As the owner of Anfield and founder of Liverpool, John Houlding was the club's first chairman, a position he held from its founding in 1892 until 1904. John McKenna took over as chairman after Houlding's departure.[119] McKenna subsequently became President of the Football League.[120] The chairmanship changed hands many times before John Smith, whose father was a shareholder of the club, took up the role in 1973. He oversaw the most successful period in Liverpool's history before stepping down in 1990.[121] His successor was Noel White who became chairman in 1990.[122] In August 1991 David Moores, whose family had owned the club for more than 50 years, became chairman. His uncle John Moores was also a shareholder at Liverpool and was chairman of Everton from 1961 to 1973. Moores owned 51 percent of the club, and in 2004 expressed his willingness to consider a bid for his shares in Liverpool.[123]
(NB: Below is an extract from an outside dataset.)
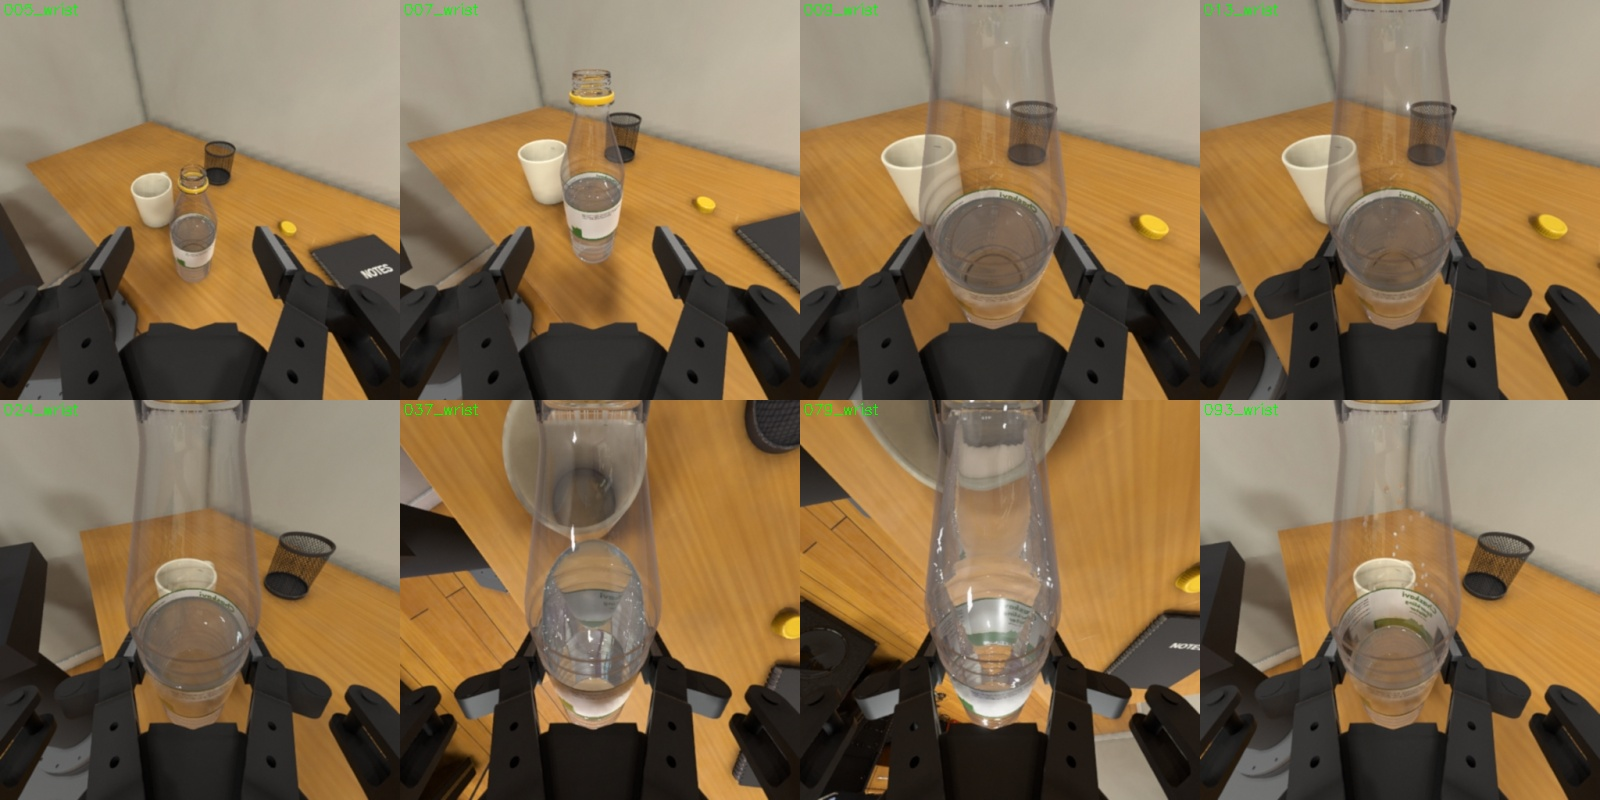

Moores eventually sold the club to American businessmen George Gillett and Tom Hicks on 6 February 2007. The deal valued the club and its outstanding debts at £218.9 million. The pair paid £5,000 per share, or £174.1m for the total shareholding and £44.8m to cover the club's debts.[124] Disagreements between Gillett and Hicks, and the fans' lack of support for them, resulted in the pair looking to sell the club.[125] Martin Broughton was appointed chairman of the club on 16 April 2010 to oversee its sale.[126] In May 2010, accounts were released showing the holding company of the club to be £350m in debt (due to leveraged takeover) with losses of £55m, causing auditor KPMG to qualify its audit opinion.[127] The group's creditors, including the Royal Bank of Scotland, took Gillett and Hicks to court to force them to allow the board to proceed with the sale of the club, the major asset of the holding company. A High Court judge, Mr Justice Floyd, ruled in favour of the creditors and paved the way for the sale of the club to Fenway Sports Group (formerly New England Sports Ventures), although Gillett and Hicks still had the option to appeal.[128] Liverpool was sold to Fenway Sports Group on 15 October 2010 for £300m.[129]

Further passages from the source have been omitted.